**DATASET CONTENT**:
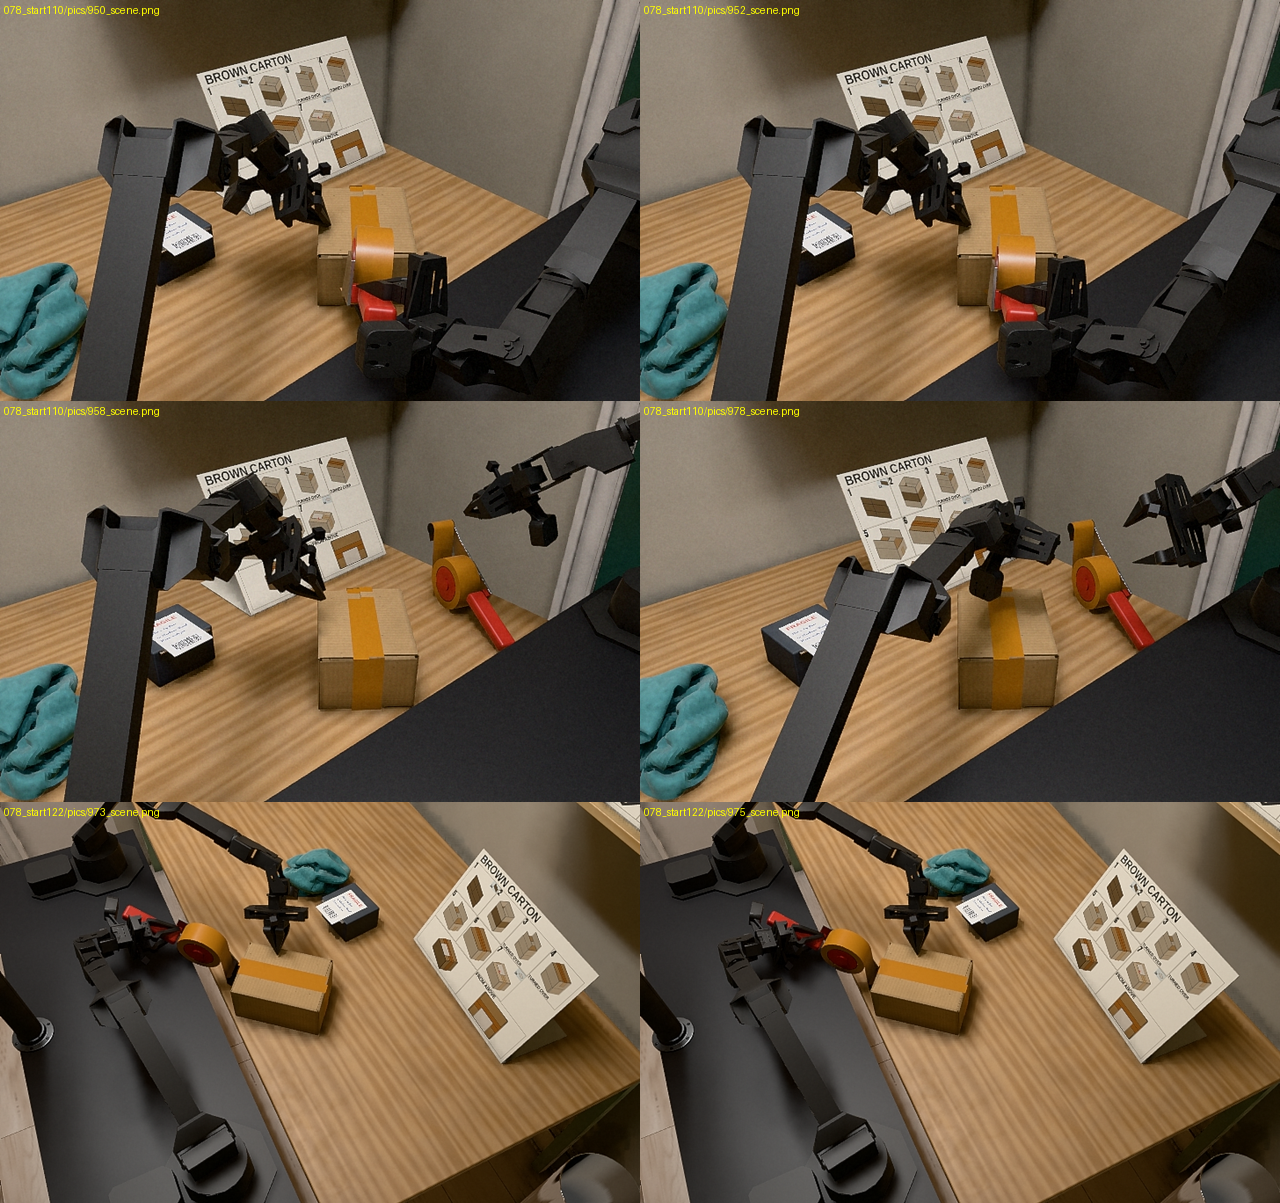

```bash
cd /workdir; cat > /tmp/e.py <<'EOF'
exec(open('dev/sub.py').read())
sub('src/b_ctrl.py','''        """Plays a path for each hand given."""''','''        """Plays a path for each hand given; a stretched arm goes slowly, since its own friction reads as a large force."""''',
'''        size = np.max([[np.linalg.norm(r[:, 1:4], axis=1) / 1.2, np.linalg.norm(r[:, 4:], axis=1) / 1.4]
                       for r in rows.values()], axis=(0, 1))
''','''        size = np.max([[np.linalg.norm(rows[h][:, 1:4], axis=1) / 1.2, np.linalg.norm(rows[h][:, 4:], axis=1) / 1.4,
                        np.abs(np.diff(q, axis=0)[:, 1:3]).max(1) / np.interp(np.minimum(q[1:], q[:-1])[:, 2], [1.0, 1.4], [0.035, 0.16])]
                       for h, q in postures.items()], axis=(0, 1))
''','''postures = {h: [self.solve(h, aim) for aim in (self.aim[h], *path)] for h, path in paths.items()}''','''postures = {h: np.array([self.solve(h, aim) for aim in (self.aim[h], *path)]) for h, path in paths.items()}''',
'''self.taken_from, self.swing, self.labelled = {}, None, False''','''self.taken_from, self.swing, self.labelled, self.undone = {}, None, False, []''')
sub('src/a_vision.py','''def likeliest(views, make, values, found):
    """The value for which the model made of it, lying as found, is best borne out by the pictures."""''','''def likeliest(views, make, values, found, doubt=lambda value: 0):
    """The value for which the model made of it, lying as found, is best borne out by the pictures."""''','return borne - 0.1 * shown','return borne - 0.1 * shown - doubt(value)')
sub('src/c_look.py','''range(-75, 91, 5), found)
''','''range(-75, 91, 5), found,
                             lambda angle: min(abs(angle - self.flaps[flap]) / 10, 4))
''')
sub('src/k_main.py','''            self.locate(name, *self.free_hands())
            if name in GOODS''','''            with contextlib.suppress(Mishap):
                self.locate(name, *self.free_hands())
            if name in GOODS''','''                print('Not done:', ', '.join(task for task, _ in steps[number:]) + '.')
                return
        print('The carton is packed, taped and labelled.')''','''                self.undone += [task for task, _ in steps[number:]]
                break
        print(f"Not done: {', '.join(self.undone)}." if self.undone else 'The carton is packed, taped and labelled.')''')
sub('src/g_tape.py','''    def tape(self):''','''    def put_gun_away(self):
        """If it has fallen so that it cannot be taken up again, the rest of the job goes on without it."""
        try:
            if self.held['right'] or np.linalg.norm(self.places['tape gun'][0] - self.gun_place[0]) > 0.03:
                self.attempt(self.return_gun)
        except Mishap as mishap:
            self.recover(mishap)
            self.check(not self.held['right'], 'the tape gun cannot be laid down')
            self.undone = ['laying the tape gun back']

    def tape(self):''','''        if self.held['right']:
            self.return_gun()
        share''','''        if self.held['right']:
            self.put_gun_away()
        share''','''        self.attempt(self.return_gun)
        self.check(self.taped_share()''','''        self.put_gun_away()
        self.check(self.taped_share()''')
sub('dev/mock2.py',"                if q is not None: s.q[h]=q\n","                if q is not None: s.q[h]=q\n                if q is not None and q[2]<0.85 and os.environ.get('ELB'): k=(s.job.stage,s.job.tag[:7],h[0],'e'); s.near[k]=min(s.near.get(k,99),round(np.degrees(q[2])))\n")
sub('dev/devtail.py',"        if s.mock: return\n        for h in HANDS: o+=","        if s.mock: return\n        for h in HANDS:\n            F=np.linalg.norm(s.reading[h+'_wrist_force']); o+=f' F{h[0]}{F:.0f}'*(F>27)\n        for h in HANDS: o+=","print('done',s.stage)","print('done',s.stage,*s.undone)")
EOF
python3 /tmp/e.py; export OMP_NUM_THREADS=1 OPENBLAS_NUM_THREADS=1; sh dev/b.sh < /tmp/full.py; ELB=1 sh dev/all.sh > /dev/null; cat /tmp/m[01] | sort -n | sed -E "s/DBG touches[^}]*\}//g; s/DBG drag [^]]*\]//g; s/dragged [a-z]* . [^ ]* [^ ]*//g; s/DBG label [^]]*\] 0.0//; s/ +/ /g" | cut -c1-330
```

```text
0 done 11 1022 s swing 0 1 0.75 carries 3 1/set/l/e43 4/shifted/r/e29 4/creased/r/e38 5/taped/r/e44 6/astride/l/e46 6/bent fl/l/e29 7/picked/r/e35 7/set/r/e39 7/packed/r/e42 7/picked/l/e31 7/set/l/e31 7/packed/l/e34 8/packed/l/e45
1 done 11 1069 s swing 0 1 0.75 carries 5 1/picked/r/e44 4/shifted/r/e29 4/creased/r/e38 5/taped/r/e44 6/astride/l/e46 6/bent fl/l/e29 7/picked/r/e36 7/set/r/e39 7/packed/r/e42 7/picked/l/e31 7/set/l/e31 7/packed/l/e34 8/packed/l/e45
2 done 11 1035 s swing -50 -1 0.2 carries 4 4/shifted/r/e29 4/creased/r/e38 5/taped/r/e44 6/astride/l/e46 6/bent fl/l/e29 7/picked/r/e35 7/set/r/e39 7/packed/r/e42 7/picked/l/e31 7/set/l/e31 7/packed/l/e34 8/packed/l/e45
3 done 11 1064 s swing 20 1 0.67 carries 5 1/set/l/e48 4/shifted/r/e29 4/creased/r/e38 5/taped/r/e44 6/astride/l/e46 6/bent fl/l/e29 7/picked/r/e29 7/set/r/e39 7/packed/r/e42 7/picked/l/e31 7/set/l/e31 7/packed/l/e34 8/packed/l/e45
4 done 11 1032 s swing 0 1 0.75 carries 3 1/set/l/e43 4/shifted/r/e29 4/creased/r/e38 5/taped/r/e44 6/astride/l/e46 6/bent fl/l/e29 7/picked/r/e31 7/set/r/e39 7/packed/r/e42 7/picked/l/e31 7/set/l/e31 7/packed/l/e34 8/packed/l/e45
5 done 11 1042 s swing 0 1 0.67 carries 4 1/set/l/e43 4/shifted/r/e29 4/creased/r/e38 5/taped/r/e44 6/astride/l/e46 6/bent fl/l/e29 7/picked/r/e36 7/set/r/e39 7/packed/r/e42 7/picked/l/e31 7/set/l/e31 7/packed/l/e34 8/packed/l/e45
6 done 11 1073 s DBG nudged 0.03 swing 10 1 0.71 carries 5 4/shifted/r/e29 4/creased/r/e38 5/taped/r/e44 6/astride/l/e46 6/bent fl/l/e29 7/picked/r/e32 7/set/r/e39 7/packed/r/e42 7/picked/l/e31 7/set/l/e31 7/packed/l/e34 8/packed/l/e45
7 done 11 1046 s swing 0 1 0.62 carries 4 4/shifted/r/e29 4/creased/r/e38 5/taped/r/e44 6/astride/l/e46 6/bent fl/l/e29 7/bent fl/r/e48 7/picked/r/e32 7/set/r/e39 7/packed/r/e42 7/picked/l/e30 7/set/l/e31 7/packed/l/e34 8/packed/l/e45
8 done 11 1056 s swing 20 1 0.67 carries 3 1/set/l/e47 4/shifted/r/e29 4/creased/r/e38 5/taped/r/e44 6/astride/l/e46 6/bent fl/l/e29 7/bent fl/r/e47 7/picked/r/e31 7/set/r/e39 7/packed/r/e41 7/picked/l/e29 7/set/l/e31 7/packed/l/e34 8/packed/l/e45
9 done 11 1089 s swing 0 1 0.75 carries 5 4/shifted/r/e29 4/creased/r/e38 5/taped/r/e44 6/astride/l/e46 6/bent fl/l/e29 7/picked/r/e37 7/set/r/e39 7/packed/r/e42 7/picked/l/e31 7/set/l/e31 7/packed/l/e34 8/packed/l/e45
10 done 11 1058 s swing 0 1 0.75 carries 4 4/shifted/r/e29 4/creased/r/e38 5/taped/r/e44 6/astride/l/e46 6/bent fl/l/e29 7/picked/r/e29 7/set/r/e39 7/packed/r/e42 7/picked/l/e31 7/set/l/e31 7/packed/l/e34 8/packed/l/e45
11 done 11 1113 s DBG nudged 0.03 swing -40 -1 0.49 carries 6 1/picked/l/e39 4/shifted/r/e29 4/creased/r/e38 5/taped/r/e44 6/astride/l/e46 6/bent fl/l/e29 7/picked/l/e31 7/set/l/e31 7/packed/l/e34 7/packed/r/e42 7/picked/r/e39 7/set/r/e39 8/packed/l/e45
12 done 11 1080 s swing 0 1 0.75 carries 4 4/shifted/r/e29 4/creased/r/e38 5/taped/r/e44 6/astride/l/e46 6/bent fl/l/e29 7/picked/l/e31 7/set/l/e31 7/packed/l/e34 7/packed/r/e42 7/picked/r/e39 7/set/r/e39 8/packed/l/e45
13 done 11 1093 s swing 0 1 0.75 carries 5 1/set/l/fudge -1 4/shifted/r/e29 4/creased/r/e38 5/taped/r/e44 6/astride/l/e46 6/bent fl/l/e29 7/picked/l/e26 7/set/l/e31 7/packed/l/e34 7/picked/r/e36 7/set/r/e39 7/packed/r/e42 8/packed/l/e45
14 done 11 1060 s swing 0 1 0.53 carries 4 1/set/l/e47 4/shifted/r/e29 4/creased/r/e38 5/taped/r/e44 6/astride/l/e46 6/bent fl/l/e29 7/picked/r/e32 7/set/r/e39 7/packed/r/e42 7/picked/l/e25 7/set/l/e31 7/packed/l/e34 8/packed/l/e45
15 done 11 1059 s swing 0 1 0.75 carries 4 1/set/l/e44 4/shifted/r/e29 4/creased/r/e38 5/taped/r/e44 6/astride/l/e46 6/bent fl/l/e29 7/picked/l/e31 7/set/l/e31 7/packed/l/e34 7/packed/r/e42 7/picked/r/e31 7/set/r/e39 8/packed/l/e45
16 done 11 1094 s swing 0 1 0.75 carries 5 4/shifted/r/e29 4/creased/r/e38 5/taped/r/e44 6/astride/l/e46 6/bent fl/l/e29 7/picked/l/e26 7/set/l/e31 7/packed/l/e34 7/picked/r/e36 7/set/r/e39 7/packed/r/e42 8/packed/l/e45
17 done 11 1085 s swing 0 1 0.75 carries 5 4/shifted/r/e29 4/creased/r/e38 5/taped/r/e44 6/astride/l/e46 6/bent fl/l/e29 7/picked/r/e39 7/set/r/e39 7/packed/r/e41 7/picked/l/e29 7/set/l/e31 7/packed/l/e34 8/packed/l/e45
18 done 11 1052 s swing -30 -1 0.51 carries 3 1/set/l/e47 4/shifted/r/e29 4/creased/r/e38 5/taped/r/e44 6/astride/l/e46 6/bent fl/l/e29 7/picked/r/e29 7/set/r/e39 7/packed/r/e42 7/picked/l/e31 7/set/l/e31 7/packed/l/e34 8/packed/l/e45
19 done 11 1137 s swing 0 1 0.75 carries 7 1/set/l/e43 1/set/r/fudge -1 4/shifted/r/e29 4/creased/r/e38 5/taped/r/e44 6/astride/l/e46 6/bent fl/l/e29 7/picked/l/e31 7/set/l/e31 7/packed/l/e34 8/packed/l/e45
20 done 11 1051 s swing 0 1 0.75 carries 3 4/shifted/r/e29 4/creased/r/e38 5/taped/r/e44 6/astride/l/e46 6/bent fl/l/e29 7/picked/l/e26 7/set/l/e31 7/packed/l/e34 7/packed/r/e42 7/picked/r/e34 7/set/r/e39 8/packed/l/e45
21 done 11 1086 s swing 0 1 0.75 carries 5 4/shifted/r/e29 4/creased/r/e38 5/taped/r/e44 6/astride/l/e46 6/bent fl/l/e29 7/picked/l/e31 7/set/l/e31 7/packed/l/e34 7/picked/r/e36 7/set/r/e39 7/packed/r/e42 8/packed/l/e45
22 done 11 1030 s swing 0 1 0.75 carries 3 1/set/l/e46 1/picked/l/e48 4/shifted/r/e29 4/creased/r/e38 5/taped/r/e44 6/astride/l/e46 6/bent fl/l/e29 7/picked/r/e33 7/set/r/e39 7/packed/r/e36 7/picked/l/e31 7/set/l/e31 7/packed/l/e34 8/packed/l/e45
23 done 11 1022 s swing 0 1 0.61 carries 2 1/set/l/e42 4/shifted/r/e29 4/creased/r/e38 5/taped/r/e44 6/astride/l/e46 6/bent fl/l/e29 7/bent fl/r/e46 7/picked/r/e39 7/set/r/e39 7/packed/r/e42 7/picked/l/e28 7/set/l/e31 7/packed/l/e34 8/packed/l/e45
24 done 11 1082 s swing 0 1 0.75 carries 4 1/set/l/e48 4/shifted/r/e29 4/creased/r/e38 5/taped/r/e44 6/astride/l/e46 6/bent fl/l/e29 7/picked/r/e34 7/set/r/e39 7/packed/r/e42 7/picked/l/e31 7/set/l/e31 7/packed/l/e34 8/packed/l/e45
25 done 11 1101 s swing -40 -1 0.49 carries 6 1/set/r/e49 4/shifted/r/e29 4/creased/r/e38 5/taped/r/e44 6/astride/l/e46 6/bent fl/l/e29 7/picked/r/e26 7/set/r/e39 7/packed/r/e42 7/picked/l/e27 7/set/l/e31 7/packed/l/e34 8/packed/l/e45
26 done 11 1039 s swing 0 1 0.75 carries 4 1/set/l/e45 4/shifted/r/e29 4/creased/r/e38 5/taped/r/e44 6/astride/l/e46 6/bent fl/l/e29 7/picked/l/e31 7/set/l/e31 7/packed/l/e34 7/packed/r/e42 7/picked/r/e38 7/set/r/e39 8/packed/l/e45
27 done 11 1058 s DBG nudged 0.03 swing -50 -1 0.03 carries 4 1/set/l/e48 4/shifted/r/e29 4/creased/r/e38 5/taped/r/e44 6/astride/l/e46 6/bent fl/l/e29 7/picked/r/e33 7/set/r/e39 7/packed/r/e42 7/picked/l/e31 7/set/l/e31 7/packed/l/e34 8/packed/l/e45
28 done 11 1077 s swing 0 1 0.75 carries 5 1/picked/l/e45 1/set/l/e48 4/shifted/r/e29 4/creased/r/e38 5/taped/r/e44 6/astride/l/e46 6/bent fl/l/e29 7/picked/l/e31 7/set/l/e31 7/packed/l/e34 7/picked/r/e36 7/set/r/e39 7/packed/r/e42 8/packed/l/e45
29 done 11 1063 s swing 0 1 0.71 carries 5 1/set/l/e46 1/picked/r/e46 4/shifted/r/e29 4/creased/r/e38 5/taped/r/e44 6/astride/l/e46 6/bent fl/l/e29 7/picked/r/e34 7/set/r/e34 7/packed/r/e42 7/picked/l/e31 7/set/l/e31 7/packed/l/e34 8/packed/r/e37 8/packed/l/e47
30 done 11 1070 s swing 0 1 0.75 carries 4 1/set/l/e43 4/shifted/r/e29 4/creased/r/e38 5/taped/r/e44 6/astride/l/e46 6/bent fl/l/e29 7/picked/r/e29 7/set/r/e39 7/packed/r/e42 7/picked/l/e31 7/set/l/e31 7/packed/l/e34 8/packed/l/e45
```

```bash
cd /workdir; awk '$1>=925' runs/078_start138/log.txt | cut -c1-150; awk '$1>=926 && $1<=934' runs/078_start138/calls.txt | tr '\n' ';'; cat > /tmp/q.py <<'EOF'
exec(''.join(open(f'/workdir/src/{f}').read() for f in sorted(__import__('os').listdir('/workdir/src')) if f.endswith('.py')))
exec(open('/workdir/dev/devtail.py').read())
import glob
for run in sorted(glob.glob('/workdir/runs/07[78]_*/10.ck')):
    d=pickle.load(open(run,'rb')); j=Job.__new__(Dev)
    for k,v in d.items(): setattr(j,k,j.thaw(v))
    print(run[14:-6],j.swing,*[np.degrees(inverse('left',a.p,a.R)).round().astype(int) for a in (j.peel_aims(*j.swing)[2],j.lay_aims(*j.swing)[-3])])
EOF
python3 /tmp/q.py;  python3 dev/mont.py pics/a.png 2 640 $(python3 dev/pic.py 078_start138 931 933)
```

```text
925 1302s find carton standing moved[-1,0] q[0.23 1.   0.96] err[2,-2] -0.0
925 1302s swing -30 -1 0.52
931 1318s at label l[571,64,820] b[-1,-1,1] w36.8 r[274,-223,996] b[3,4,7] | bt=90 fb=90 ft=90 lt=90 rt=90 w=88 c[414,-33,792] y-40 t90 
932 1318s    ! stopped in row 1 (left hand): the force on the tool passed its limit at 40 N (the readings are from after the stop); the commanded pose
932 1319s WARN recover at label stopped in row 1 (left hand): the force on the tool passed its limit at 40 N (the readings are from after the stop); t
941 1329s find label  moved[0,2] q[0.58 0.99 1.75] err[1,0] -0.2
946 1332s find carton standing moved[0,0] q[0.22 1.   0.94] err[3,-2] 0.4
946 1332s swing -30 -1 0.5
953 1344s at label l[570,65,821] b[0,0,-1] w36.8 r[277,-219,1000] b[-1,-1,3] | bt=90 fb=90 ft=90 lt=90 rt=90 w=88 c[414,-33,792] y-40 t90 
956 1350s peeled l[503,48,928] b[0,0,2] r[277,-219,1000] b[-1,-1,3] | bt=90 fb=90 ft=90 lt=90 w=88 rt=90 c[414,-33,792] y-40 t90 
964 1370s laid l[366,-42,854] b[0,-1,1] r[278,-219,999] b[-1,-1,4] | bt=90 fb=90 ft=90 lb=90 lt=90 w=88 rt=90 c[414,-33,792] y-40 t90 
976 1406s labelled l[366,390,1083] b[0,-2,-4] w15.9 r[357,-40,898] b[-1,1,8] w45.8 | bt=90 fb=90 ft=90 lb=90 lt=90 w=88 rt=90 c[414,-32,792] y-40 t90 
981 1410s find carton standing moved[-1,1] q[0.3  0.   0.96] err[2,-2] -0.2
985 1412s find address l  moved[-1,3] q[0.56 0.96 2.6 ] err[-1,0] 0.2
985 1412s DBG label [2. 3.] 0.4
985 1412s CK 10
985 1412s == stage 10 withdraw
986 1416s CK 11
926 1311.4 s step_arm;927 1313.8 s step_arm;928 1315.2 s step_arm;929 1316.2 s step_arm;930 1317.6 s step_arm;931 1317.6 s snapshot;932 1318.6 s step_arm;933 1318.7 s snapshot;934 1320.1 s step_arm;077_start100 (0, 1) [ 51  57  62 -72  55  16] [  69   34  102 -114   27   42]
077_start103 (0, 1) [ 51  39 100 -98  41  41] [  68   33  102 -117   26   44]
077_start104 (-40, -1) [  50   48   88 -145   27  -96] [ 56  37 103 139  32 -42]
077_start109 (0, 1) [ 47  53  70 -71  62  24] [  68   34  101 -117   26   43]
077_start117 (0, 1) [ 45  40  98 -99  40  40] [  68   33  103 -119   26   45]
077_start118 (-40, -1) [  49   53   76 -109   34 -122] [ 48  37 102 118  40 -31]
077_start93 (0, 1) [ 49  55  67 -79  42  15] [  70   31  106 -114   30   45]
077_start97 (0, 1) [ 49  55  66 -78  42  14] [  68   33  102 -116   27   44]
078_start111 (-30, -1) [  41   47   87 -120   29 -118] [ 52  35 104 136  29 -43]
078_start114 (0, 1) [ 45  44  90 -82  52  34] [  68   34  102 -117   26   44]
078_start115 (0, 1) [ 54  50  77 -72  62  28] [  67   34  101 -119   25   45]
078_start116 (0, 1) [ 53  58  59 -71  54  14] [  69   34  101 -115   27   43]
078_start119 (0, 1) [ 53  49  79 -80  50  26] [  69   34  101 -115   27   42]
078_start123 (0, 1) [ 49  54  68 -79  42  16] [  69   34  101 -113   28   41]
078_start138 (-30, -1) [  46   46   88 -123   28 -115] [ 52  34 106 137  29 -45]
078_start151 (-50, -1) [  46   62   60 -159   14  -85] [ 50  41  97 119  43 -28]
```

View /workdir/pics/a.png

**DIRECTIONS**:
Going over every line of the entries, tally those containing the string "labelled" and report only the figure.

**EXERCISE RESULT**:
4